I'm curious how performance will be compared to VB.NET, I'm assuming you could create some small lightweight executable for simple things that have better performance.
hi guys. performance wise, the initial release of twinBASIC will sit somewhere between VBA (or VB6 p-code) and VB.NET. I haven't done extensive benchmarking comparisons yet, but for the ones I have done, twinBASIC can be up-to 10 times faster than VBA, depending on many factors of course.
twinBASIC outputs EXE code directly now, rather than using an intermediate layer like p-code. Once we turn on support for LLVM compilation, performance should be on par with VB.NET, if not surpass it.
There is no VBA integration yet. I've got some ideas around that, but nothing concrete.
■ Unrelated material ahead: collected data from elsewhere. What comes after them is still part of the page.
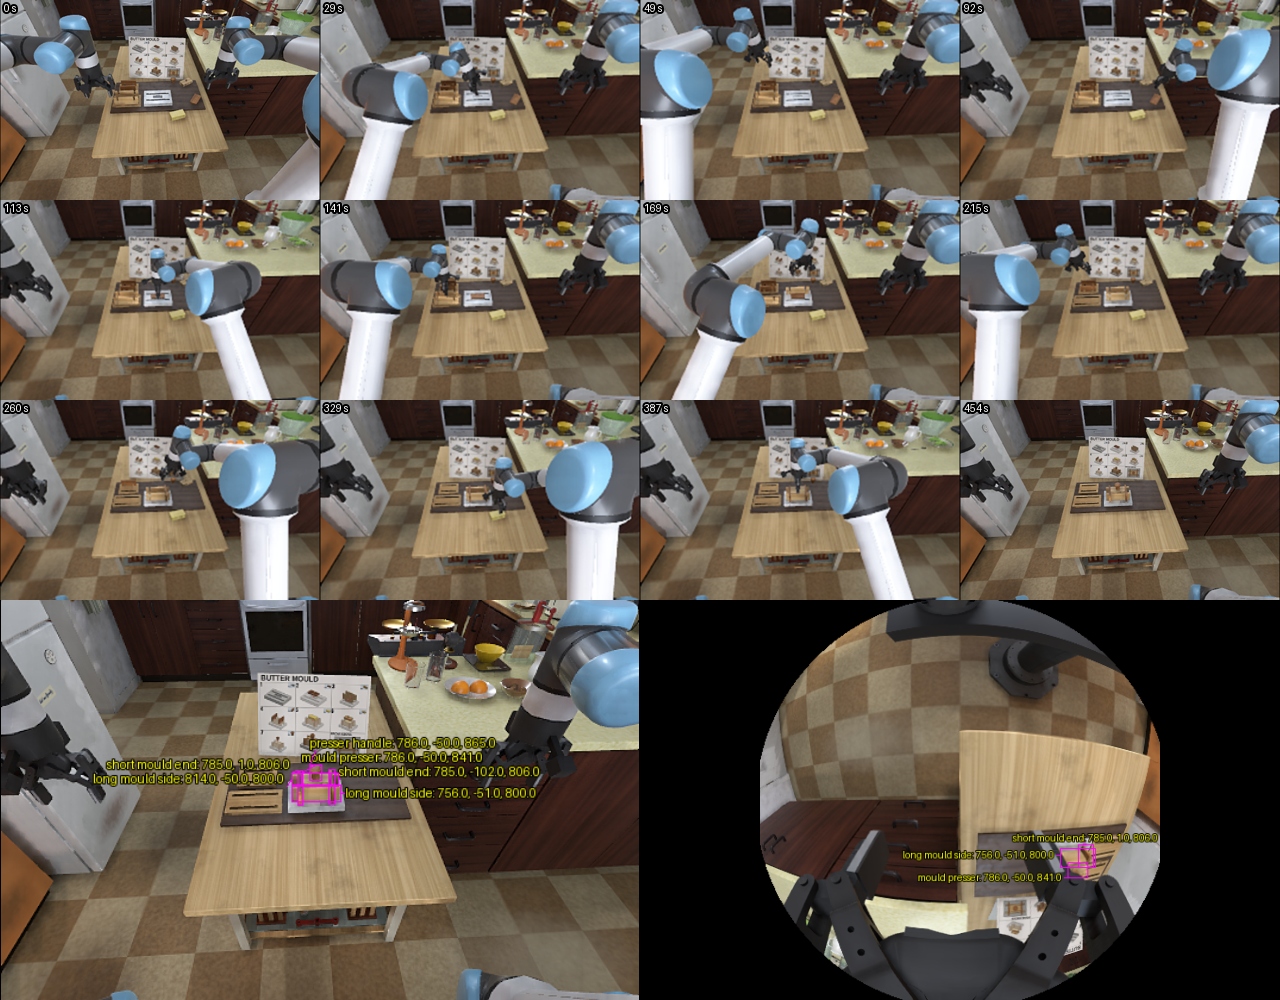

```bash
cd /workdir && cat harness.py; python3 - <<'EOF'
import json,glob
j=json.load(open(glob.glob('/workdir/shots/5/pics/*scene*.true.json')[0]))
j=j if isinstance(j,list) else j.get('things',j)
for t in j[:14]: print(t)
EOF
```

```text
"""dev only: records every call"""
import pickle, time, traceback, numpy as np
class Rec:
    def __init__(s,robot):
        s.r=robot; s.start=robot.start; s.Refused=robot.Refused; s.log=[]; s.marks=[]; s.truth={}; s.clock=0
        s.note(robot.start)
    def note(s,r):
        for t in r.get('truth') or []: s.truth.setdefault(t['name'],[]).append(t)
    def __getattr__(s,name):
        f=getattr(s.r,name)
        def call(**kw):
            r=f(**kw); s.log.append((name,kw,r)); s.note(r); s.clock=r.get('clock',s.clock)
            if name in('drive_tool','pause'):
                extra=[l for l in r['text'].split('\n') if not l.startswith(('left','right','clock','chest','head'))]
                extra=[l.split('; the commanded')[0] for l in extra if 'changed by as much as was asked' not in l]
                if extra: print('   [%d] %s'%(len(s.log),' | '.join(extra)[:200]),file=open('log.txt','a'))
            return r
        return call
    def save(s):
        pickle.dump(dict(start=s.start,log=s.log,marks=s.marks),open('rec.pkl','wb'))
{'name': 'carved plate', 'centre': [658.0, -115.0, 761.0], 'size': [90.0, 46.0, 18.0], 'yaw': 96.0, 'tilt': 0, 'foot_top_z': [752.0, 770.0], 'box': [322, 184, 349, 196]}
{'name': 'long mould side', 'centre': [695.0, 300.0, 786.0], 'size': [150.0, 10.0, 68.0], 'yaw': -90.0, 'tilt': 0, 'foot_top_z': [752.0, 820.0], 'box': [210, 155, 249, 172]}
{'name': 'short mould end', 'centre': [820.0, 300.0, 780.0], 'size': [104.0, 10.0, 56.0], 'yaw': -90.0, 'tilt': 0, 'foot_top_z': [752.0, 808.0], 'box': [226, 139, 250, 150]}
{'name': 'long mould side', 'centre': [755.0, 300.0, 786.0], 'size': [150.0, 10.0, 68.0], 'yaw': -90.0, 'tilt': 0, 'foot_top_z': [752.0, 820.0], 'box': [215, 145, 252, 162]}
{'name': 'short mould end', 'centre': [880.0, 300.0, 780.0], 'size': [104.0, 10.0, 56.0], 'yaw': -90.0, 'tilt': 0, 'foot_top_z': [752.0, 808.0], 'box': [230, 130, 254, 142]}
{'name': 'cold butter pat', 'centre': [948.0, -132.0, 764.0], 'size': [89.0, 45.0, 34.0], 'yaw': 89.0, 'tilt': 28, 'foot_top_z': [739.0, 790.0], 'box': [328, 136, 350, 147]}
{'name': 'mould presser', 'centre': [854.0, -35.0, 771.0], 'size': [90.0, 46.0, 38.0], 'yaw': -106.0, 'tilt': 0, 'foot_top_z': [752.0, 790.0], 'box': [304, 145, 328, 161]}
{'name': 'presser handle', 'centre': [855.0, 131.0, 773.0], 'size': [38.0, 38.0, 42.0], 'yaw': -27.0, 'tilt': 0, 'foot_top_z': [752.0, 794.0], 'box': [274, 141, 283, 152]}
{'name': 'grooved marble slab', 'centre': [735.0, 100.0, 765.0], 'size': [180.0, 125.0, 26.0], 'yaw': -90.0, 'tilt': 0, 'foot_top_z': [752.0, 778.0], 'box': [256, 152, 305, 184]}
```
For now, you'll be able to create compiled DLLs with twinBASIC (ActiveX or non-ActiveX) that you can reference from VBA.
One of the big advantages (I feel), is that DLLs and EXEs compiled with twinBASIC don't have any dependencies beyond the OS standard DLLs. The runtime parts are statically linked in to the DLL/EXE as necessary
@Vogel612 even so, if you don't have the redist installed, this one C++ program probably won't run so from user's POV, redist is basically required to run this.
in .NET core they introduced the ability to run .NET code without having a runtime installed but doing that makes the binaries way bigger... like hundred of MBs.... :-O
Not really. The whole project, including compiler, debugger, all the vscode LSP support etc, and the runtime comes in at <2MB for the x86 release. So even if the whole runtime gets linked in to your DLL/EXE, it's only going to be 1MB or so. Probably a lot less than that actually.
As things evolve and we add more optimizations to the runtime library, things may grow a little. But realistically, I am keeping things tight, and so I don't see us ever getting to a 10MB runtime library.
The twinBASIC runtime contains all the functions under the VBA namespace which you see in the VBE Object Browser. Like MsgBox(), Left(), etc, plus there's many implicit conversions and things like that which require extra support from helper functions.
Currently only the same support as VBA/VB6 for them. So AddressOf works in the same way (giving you a LongPtr). Possibly we could look at supporting something like VB.NETs delegates.
MsgBox boils down to MessageBoxIndirect, but the issue is that MsgBox takes Variant inputs, and these have to be converted down to BSTRs or even ANSI strings for MessageBoxIndirect. So you don't do those conversions inline every single time you call MsgBox, but instead have a helper routine to do them for you.